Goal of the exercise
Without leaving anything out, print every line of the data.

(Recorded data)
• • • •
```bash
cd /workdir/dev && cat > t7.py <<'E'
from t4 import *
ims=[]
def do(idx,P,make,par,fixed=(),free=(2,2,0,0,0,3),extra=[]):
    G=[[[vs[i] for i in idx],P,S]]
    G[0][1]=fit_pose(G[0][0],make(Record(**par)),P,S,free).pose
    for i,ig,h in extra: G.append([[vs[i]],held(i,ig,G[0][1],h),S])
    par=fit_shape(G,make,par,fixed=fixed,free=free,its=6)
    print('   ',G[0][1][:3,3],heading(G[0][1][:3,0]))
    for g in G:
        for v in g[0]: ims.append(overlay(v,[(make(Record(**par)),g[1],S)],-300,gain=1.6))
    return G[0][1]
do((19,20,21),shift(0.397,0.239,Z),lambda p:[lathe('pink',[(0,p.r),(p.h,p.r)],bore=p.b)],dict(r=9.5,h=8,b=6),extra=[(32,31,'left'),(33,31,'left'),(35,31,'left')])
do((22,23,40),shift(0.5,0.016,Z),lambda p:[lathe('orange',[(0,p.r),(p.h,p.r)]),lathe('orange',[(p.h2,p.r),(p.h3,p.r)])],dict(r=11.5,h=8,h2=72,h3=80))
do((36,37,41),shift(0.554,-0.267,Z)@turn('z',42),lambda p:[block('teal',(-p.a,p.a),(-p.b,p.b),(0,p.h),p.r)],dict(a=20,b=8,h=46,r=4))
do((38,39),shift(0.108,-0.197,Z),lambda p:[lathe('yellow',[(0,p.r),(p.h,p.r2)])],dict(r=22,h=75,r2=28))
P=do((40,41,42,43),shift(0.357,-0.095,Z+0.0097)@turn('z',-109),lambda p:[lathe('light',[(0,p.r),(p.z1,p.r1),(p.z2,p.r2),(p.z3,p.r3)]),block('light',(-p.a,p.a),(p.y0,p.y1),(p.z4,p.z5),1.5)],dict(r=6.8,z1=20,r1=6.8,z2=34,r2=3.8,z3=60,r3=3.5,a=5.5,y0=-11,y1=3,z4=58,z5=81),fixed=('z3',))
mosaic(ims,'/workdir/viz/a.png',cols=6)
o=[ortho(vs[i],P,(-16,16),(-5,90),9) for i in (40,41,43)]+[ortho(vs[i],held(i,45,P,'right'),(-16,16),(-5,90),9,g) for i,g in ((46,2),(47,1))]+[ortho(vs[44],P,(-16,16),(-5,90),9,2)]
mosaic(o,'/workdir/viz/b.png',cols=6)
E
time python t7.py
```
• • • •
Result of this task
```bash
cd /workdir/dev && cat > t7.py <<'E'
from t4 import *
ims=[]
def do(idx,P,make,par,fixed=(),free=(2,2,0,0,0,3),extra=[]):
    G=[[[vs[i] for i in idx],P,S]]
    G[0][1]=fit_pose(G[0][0],make(Record(**par)),P,S,free).pose
    for i,ig,h in extra: G.append([[vs[i]],held(i,ig,G[0][1],h),S])
    par=fit_shape(G,make,par,fixed=fixed,free=free,its=6)
    print('   ',G[0][1][:3,3],heading(G[0][1][:3,0]))
    for g in G:
        for v in g[0]: ims.append(overlay(v,[(make(Record(**par)),g[1],S)],-300,gain=1.6))
    return G[0][1]
do((19,20,21),shift(0.397,0.239,Z),lambda p:[lathe('pink',[(0,p.r),(p.h,p.r)],bore=p.b)],dict(r=9.5,h=8,b=6),extra=[(32,31,'left'),(33,31,'left'),(35,31,'left')])
do((22,23,40),shift(0.5,0.016,Z),lambda p:[lathe('orange',[(0,p.r),(p.h,p.r)]),lathe('orange',[(p.h2,p.r),(p.h3,p.r)])],dict(r=11.5,h=8,h2=72,h3=80))
do((36,37,41),shift(0.554,-0.267,Z)@turn('z',42),lambda p:[block('teal',(-p.a,p.a),(-p.b,p.b),(0,p.h),p.r)],dict(a=20,b=8,h=46,r=4))
do((38,39),shift(0.108,-0.197,Z),lambda p:[lathe('yellow',[(0,p.r),(p.h,p.r2)])],dict(r=22,h=75,r2=28))
P=do((40,41,42,43),shift(0.357,-0.095,Z+0.0097)@turn('z',-109),lambda p:[lathe('light',[(0,p.r),(p.z1,p.r1),(p.z2,p.r2),(p.z3,p.r3)]),block('light',(-p.a,p.a),(p.y0,p.y1),(p.z4,p.z5),1.5)],dict(r=6.8,z1=20,r1=6.8,z2=34,r2=3.8,z3=60,r3=3.5,a=5.5,y0=-11,y1=3,z4=58,z5=81),fixed=('z3',))
mosaic(ims,'/workdir/viz/a.png',cols=6)
o=[ortho(vs[i],P,(-16,16),(-5,90),9) for i in (40,41,43)]+[ortho(vs[i],held(i,45,P,'right'),(-16,16),(-5,90),9,g) for i,g in ((46,2),(47,1))]+[ortho(vs[44],P,(-16,16),(-5,90),9,2)]
mosaic(o,'/workdir/viz/b.png',cols=6)
E
time python t7.py
```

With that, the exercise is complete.